12 year jail sentence for man who hacked Los Angeles Superior Court

A Texas man has been sentenced to over 12 years in prison after being found guilty of hacking into the computer system of the Los Angeles Superior and then using it to send two million phishing emails.

Thirty-three--old Oriyomi Sadiq Aloba, of Katy, Texas, received a 145 month federal prison sentence for an attack which ultimately saw hundreds of credit card numbers stolen from unsuspecting computer users.

Aloba and his co-conspirators launched their attack in July 2017, successfully breaking into the email account of an employee of Los Angeles Superior . They then exploited their access to send convincing phishing attacks to thousands of co-workers pretending to come from Dropbox that asked for recipients' email passwords.

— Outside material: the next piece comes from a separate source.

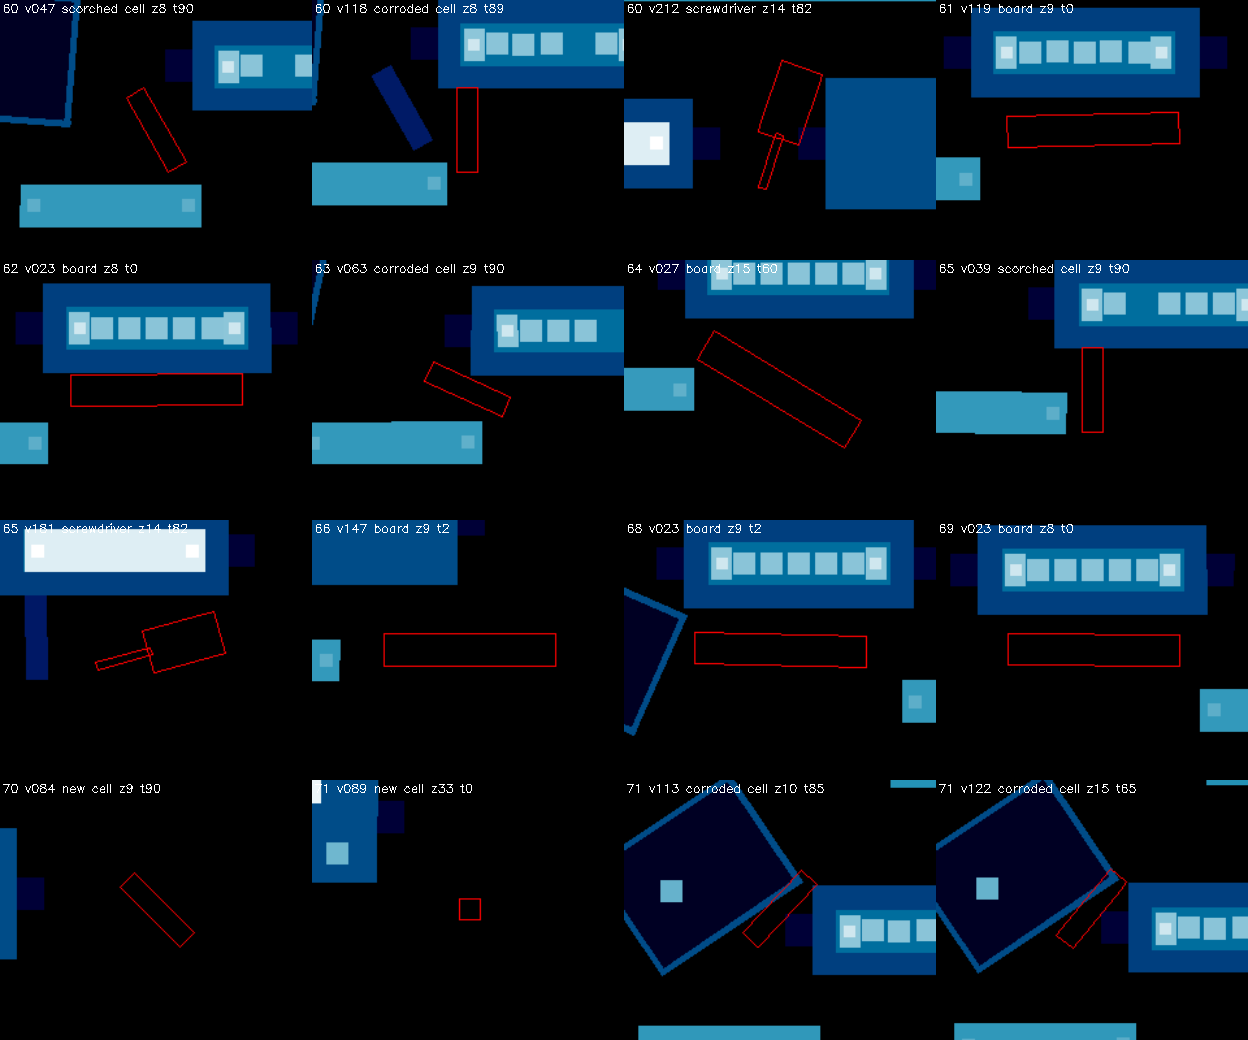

Such a criminal scheme would have been made considerably more difficult if additional layers of authentication had been used to protect the accounts rather than just usernames and passwords.

Unfortunately, hundreds of court employees fell for the bogus emails and unwittingly handed their passwords to the attacker. Once their passwords had been revealed, more court email accounts were compromised and used to send approximately two million phishing emails.

The emails which purported to be from companies such as Wells Fargo and American Express pointed unsuspecting users to phishing webpages that asked for their online banking passwords, personal identifying information and credit card details.

However, inside the code of a fake American Express website, Aloba used his email account as a delivery address for the stolen information, providing the authorities with a key clue regarding who might be responsible.

Police searched Aloba's residence on November 15, 2017. They found a USB stick in his lavatory, a damaged iPhone in the bathroom sink and a smashed laptop smeared with what appeared to be fresh blood.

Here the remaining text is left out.